I wish there was a way to use angled mirrors in an HMD for an old school mirror box like effect so you could use 4 OLED screens no bezels, etc.
Right, I wish I had time for prototyping. My recent goal when considering returning to prototyping was a new design that would try eliminate the black border when looking down (where you can see the floor via the hole by the nose area)

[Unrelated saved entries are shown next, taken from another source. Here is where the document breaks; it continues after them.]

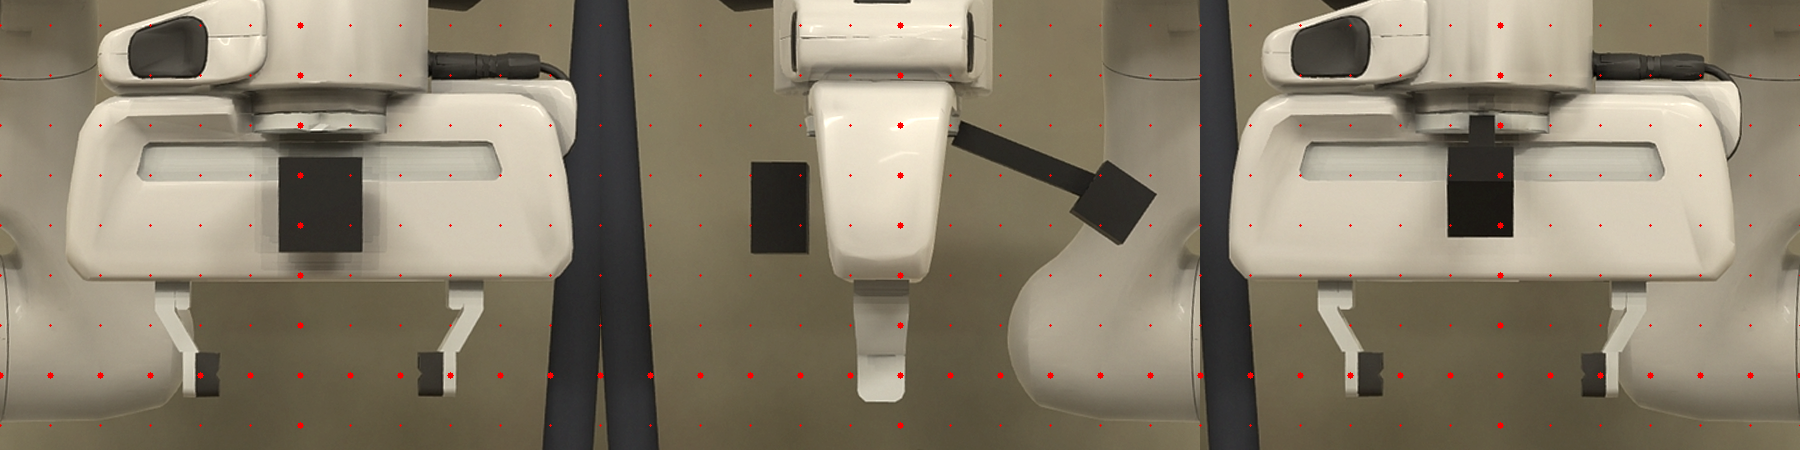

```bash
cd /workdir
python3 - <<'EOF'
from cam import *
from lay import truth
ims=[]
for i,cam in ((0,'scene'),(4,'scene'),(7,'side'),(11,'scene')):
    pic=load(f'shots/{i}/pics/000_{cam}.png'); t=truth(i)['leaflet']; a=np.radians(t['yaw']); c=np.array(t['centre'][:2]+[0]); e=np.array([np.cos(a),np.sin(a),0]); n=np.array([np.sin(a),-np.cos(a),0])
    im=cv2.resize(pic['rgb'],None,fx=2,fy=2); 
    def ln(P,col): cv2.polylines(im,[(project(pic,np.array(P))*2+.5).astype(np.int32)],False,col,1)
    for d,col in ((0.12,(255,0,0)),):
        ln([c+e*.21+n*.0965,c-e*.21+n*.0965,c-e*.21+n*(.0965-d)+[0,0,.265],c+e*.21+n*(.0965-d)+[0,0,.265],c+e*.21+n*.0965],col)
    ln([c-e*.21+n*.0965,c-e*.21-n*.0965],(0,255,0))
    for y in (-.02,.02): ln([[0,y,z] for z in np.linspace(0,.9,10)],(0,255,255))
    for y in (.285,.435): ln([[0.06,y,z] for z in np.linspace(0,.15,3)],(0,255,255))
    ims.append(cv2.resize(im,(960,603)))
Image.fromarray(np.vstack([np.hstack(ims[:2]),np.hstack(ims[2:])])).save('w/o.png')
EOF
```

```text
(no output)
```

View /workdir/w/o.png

While Pimax, Xtal, StarVR do have excellent wide FOV they all severally deficient ridding of the lower border of the FOV. That’s why regardless of how wide the FOV is you still feel seeing the world through some form of helmet or mask
I have sketch ideas to solve it but haven’t found anything yet that would work
96 indeed is close with only a difference of -6° from pimax’s rendered FoV. The number MRTV posted is rendered FoV in vertical and Horizontal. To that end a mod will not yield more than what is rendered as rendered is the max possible perceived FoV.
I am more curious on the Stereo overlap as the vertical and Horizontal FoV should be close to same value. From my understanding there would be only 2 ways to achieve a higher horizontal value - decreased stereo inbetween eyes or a distorted stretched image akin to what Tested initially described a 4:3 TV image stretched to 16:9. If it is a stretched warp it might be why some have said it is blurred compared to the G2 due to correcting the stretched image to lens projected image.
Indeed with Vrgineers’ HeroVR the FoV had a range of 150 horizontal to 170 iirc due to the eye relief. So likely also adjusted the distortion accordingly. Not sure if they continued this feature in the Xtal models.
I literally just realized a new use for a mirror. We are getting to the point now of inkjet printable OLED screens. You could use mirrors and custom printing (offsetting the pixels of each panel) the to get a cascaded OLED display. Just like a cascaded LCD, but self emissive and without the brightness loss.